O ano de Lisboa
Um tipo às vezes perde-se. E então se tem como profilático
involuntário o ordenar palavras, pior ainda. Mais fácil para quem se liberta ou
está habituado ao peso dos dias, por vontade, profissão ou ambos. Mas para os
amadores, os cronistas diletantes – leia-se “os que não são pagos” – o dilema
agiganta-se: tanta coisa que acontece ( que os não-especialistas despacham com
a palavra ‘ vida’) e apesar de sabermos que não vale a pena, que ninguém quer
saber porque toda a gente sabe, os palermas insistem porque podem e têm um
blogue.
É dessa teimosia que mistura terapia com dumping que
nasceram estas crónicas lacónicas. Pequenos instantâneos que não pretendem mais
nada do que descrevê-los, sem mensagem ou moral adjacente. Está bem, pronto: é mentira.

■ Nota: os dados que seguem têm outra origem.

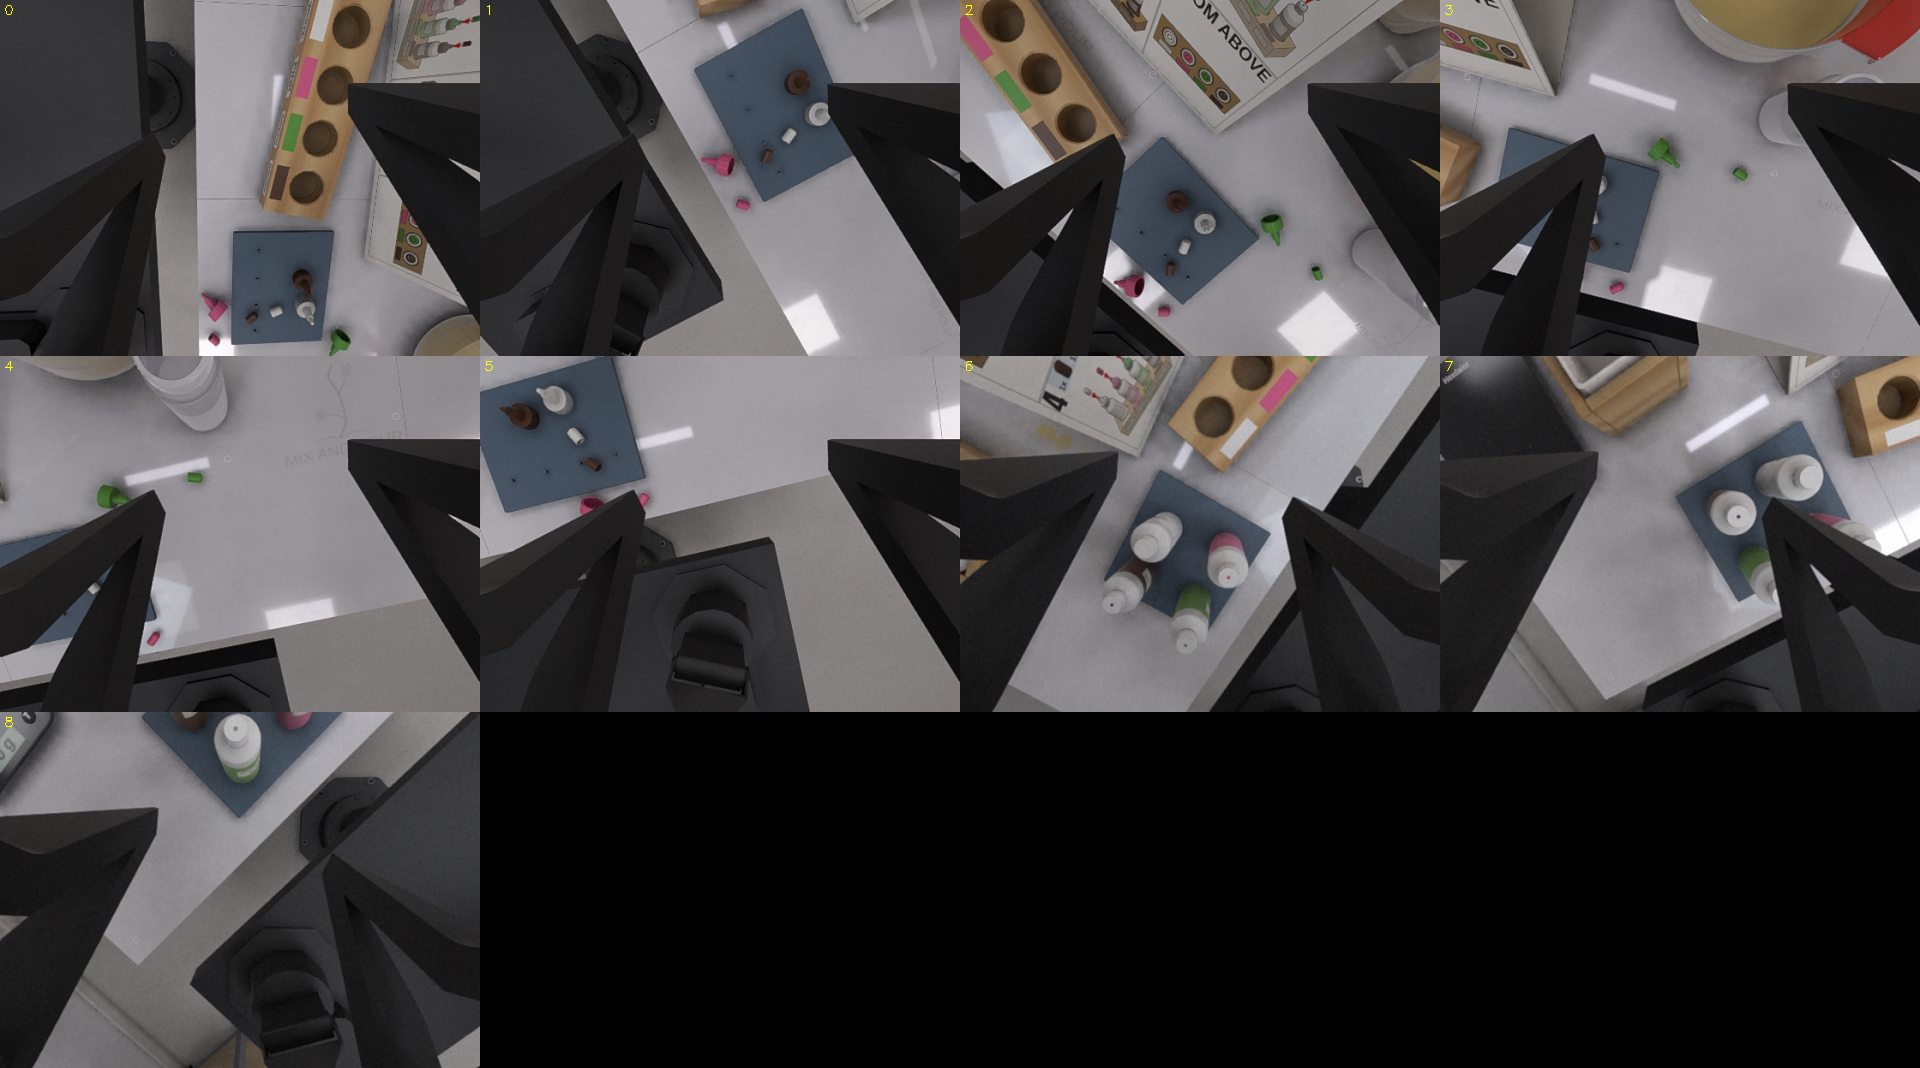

A mera escolha das situações que servem de motivo a uma crónica implica sempre uma visão do mundo que se pretende
partilhar. No limite, seja através dos recursos que convoca – o humor, a
indignação, a análise rigorosa, a auto-depreciação, a doutrina ideológica e
mais – o cronista só quer uma coisa: ter razão, nem que seja apenas no momento
em que o leiam. Todas as reacções que provocar, boas ou más, são sinais de que
a coisa correu bem. O pior para quem escreve – e digo eu, para quem vive – é inspirar
a indiferença. Um flagelo tão próximo e comum que atinge tão depressa os que
mostram uma indignação previsível como os que tentam desesperadamente
transmitir um tédio artificial sobre tudo o que mexe, uma espécie de colchão
patético para atenuar a realidade. Mas chega de falar de mim.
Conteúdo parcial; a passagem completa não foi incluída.